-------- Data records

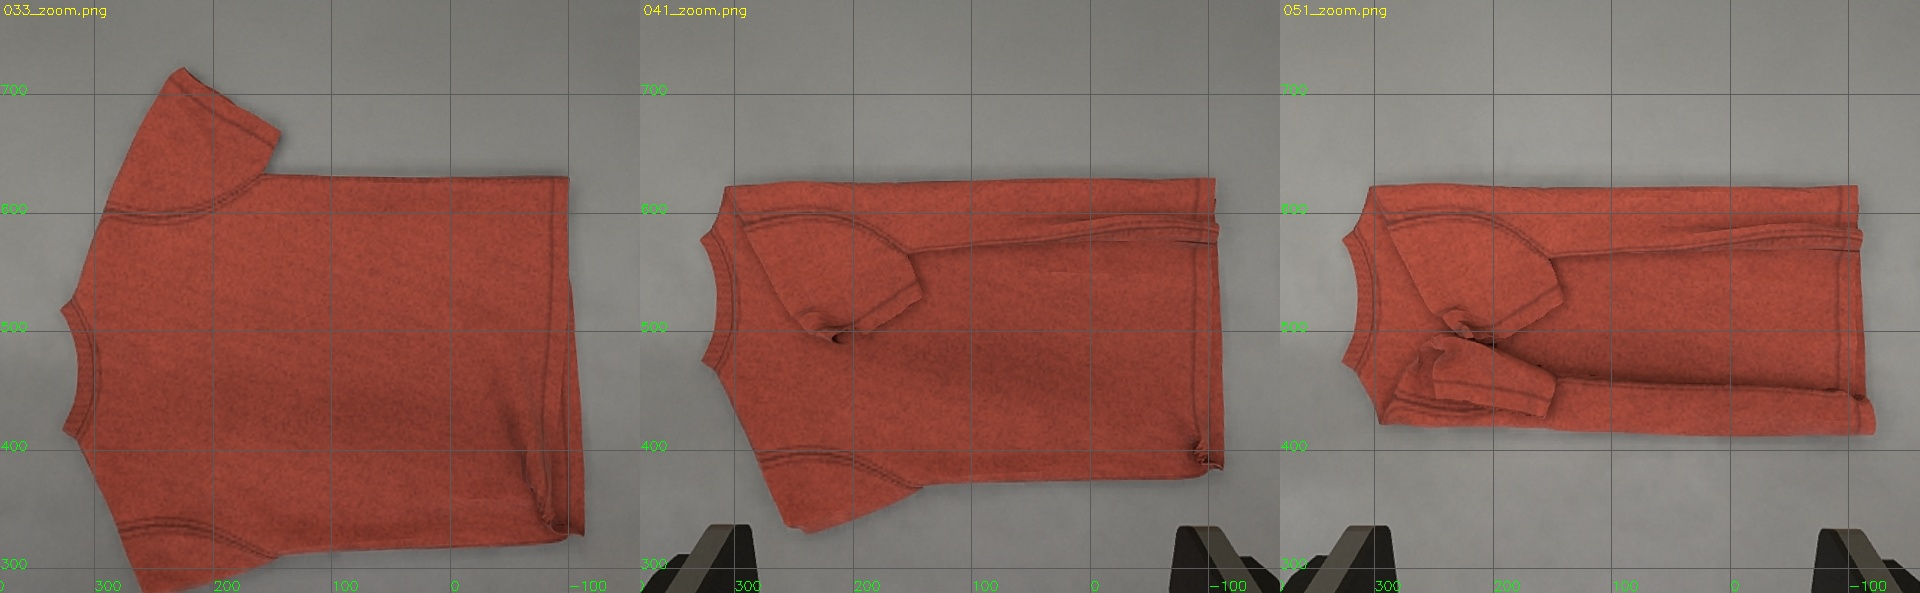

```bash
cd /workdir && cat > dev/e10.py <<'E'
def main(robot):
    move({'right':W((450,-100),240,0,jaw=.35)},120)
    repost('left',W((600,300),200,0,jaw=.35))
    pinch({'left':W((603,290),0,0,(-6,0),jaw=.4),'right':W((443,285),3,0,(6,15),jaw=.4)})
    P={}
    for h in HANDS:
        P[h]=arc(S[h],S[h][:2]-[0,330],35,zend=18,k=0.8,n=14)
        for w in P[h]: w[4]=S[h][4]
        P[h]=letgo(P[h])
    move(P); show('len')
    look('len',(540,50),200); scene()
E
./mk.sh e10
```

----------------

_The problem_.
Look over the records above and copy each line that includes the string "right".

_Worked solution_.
    move({'right':W((450,-100),240,0,jaw=.35)},120)
    pinch({'left':W((603,290),0,0,(-6,0),jaw=.4),'right':W((443,285),3,0,(6,15),jaw=.4)})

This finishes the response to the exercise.